APNI berharap ada pabrik yang betul-betul mengolah bijih nikel menjadi produk jadi, seperti prekursor dan katoda untuk baterai listrik, ataupun ke stainless steel, bukan mengelolah nikel kelas 2. Hal ini menyangkut sumber cadangan bijih nikel di Indonesia. Kebanyakan pabrik mengolah bijih nikel kadar di atas 1,7 persen atau saprolit dibandingkan nikel kadar rendah atau limonit.

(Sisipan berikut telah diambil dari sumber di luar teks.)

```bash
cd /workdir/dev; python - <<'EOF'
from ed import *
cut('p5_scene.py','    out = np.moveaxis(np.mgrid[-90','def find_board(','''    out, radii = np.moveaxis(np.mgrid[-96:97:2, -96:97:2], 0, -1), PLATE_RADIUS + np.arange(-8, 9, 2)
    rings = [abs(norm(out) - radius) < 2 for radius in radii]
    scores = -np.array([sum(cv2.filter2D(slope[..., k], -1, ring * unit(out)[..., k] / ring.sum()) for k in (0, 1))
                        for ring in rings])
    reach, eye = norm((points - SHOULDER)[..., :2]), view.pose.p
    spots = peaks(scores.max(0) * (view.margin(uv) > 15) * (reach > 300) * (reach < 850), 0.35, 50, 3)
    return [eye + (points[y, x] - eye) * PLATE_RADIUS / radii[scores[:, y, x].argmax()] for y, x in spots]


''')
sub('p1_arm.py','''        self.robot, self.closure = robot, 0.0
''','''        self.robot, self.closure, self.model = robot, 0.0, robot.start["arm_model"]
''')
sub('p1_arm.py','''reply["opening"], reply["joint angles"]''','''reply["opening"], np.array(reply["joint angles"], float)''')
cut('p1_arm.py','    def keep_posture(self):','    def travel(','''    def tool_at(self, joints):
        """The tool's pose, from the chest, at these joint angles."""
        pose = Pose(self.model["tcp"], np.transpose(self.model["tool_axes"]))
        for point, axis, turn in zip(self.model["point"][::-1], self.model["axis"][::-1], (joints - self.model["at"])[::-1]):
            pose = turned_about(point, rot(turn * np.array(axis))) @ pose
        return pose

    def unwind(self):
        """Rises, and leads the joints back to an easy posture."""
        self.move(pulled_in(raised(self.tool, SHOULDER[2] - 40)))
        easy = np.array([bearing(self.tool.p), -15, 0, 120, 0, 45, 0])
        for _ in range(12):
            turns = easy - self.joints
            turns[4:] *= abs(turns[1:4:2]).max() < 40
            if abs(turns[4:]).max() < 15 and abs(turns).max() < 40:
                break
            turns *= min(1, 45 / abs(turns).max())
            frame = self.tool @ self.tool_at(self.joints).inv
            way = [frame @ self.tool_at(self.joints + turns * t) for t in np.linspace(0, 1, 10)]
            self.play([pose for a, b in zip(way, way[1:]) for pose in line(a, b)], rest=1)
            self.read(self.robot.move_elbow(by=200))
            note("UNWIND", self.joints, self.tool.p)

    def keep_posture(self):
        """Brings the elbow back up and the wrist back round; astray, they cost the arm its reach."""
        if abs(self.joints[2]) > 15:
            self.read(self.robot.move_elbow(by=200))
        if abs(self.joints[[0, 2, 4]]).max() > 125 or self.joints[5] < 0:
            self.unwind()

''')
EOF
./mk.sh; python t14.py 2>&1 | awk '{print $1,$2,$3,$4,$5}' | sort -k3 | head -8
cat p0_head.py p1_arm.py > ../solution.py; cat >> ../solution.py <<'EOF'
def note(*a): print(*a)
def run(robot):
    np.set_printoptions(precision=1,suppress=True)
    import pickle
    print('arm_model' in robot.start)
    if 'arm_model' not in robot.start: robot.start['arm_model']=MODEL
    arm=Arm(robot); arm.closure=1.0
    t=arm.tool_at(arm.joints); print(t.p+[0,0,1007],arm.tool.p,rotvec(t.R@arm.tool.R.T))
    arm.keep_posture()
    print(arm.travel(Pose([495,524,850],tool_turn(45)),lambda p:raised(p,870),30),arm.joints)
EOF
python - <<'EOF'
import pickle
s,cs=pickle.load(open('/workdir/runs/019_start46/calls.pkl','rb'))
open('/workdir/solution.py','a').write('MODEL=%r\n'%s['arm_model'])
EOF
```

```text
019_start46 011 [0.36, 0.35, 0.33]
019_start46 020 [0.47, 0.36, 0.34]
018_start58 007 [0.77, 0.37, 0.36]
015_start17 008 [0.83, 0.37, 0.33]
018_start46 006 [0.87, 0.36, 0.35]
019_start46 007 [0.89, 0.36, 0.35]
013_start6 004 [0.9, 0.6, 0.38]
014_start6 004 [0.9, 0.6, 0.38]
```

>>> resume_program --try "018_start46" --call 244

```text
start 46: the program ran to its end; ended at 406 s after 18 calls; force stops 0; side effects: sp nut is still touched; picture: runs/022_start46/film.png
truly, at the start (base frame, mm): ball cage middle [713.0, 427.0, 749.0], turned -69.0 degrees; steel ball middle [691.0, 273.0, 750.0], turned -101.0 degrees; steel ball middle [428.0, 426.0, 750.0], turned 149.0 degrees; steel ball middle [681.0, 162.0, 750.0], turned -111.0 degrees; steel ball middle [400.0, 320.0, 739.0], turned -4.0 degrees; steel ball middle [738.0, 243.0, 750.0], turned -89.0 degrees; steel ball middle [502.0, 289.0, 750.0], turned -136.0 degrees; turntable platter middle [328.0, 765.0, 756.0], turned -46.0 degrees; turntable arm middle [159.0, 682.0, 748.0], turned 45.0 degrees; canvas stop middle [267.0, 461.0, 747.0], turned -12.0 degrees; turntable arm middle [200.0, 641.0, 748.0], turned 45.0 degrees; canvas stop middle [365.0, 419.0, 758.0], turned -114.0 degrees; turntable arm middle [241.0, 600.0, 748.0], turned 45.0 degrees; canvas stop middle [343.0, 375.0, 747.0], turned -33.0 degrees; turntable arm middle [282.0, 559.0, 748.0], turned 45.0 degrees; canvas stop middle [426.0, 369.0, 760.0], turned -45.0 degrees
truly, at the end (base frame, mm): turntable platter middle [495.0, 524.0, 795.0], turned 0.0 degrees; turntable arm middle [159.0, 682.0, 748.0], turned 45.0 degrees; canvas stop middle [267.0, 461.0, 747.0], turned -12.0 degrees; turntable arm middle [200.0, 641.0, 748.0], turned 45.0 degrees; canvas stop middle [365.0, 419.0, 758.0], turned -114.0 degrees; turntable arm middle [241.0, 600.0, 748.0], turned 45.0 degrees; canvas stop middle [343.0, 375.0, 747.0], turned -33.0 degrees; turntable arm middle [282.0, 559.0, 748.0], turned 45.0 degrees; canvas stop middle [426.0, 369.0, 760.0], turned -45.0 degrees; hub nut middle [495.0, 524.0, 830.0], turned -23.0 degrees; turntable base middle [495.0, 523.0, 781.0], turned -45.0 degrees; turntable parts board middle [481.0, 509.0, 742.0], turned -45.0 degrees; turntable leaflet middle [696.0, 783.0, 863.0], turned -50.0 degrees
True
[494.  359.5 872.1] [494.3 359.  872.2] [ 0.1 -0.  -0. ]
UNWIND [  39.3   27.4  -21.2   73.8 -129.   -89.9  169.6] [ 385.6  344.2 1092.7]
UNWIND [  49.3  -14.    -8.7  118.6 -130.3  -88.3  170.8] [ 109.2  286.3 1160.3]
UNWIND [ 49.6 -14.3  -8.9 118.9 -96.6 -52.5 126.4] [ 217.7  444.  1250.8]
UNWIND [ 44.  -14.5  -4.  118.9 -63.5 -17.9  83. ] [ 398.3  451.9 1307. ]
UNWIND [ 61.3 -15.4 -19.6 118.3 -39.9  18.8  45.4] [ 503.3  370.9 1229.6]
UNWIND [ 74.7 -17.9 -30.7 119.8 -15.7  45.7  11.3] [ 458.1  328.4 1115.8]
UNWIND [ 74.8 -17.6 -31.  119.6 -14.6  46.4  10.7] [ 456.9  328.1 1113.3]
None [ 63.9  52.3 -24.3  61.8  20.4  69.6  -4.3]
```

Berdasarkan data APNI, cadangan terukur bijih nikel sekitar 4,6 miliar ton, terdiri dari cadangan saprolit sekitar 3,7 miliar ton, sedangkan limonit 900 miliar ton. Jika industri hilir terus menerus mengolah saprolit menjadi produk kelas 2, dikhawatirkan ke depan akan kekurangan suplai bahan baku.
Menurut Meidy Katrin Lenkey, melihat kondisi pabrik pengolahan nikel saat ini diperkirakan dibutuhkan 3 hingga 4 langkah lagi untuk mengolah bijih nikel menjadi produk jadi.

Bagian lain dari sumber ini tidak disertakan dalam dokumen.